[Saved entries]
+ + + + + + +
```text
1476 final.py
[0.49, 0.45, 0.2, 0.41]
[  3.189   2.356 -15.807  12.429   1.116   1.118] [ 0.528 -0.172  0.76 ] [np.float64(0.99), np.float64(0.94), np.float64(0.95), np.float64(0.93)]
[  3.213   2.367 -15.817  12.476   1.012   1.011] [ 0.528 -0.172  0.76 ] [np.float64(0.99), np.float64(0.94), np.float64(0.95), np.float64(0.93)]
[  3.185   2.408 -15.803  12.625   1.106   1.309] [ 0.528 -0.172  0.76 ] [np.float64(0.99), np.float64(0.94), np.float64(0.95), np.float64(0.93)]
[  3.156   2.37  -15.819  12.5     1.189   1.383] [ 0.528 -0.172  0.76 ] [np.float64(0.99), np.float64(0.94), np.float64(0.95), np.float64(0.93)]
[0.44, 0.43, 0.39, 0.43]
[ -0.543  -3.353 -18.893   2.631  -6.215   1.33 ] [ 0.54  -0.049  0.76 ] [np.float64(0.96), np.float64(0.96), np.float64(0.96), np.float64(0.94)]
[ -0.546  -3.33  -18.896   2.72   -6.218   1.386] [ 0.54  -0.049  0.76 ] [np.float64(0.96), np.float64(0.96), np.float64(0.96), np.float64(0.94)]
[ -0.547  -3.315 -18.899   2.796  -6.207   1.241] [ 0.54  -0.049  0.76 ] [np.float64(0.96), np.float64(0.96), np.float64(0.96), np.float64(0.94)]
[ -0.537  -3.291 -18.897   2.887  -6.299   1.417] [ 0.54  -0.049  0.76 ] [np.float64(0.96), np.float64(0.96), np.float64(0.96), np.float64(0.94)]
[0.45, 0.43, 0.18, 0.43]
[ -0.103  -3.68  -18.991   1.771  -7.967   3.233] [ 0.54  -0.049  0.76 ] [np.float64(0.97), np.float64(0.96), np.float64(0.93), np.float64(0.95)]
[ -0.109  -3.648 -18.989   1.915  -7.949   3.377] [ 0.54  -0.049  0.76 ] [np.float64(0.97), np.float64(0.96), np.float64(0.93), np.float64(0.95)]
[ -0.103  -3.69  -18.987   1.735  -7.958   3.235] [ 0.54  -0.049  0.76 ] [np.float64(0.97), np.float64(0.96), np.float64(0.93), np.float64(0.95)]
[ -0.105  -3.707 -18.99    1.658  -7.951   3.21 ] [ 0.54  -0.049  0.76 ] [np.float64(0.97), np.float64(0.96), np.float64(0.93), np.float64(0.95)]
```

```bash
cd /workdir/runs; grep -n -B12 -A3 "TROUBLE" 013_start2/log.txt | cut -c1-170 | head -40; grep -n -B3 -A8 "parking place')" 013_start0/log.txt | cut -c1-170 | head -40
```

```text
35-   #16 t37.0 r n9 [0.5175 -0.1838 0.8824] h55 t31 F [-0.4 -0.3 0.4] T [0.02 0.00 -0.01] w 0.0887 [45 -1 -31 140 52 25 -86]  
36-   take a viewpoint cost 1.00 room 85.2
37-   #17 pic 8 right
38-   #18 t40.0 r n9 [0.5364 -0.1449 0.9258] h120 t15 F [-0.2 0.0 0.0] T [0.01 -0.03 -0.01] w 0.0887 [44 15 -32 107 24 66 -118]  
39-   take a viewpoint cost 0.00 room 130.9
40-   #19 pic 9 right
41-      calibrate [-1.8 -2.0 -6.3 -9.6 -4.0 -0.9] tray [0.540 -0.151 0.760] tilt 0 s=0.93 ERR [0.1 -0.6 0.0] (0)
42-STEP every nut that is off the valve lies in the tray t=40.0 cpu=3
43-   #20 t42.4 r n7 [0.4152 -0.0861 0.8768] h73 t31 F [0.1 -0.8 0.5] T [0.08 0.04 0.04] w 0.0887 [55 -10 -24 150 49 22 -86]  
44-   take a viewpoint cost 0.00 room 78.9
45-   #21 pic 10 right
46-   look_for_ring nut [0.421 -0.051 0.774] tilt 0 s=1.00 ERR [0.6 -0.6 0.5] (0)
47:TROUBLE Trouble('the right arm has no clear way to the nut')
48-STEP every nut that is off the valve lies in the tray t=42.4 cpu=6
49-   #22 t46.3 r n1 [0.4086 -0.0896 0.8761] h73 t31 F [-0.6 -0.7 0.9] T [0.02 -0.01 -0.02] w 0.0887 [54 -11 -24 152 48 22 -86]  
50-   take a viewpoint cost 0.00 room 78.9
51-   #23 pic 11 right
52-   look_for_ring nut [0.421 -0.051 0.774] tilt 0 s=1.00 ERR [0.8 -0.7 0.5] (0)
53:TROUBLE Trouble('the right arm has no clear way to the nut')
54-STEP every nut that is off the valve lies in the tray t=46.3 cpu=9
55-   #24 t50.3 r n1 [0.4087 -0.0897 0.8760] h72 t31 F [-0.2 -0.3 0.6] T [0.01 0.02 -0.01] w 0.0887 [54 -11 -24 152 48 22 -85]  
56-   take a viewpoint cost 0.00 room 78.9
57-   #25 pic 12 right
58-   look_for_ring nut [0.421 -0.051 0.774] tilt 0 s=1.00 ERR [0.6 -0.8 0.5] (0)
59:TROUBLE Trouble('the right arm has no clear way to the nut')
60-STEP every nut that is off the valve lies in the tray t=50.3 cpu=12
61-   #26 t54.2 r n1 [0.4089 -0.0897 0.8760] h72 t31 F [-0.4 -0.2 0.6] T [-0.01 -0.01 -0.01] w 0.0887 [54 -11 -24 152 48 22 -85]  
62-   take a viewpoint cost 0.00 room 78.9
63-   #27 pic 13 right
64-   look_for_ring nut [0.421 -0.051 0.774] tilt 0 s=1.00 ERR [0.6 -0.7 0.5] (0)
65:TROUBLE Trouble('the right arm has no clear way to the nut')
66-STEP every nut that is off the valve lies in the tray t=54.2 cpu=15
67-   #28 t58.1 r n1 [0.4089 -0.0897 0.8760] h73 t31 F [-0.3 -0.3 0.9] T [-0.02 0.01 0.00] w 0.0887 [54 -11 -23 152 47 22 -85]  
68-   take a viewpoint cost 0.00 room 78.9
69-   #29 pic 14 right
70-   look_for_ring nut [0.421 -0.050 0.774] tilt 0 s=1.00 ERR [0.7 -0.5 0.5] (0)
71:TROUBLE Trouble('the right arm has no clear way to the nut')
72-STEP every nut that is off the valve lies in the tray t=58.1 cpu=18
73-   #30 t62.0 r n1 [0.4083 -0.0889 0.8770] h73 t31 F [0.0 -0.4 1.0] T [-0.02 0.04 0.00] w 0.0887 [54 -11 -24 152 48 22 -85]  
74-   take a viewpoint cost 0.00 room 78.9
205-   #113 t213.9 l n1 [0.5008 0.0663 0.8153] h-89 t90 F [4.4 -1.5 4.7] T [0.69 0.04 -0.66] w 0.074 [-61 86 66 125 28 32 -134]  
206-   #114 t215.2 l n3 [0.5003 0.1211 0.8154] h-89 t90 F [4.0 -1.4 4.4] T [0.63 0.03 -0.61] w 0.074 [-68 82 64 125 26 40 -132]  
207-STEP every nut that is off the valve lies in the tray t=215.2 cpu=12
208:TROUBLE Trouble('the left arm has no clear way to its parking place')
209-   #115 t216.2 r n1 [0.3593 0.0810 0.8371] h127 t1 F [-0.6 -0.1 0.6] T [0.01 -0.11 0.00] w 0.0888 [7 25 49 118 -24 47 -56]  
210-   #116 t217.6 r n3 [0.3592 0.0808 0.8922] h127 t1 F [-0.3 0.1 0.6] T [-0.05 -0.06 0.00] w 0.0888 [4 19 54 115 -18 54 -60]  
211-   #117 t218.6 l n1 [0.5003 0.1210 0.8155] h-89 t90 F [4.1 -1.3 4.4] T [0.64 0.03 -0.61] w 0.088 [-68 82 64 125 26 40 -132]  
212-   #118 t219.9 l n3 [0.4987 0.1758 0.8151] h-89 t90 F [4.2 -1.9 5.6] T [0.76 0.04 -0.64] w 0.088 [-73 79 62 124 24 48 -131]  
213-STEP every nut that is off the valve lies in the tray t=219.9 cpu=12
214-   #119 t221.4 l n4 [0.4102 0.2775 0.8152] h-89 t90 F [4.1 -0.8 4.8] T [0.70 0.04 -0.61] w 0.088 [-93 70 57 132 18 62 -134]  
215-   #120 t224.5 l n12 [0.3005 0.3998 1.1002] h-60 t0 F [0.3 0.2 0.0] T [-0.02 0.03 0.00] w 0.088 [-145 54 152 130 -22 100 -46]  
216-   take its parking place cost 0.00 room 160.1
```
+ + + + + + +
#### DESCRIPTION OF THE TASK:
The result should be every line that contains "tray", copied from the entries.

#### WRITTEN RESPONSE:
41-      calibrate [-1.8 -2.0 -6.3 -9.6 -4.0 -0.9] tray [0.540 -0.151 0.760] tilt 0 s=0.93 ERR [0.1 -0.6 0.0] (0)
42-STEP every nut that is off the valve lies in the tray t=40.0 cpu=3
48-STEP every nut that is off the valve lies in the tray t=42.4 cpu=6
54-STEP every nut that is off the valve lies in the tray t=46.3 cpu=9
60-STEP every nut that is off the valve lies in the tray t=50.3 cpu=12
66-STEP every nut that is off the valve lies in the tray t=54.2 cpu=15
72-STEP every nut that is off the valve lies in the tray t=58.1 cpu=18
207-STEP every nut that is off the valve lies in the tray t=215.2 cpu=12
213-STEP every nut that is off the valve lies in the tray t=219.9 cpu=12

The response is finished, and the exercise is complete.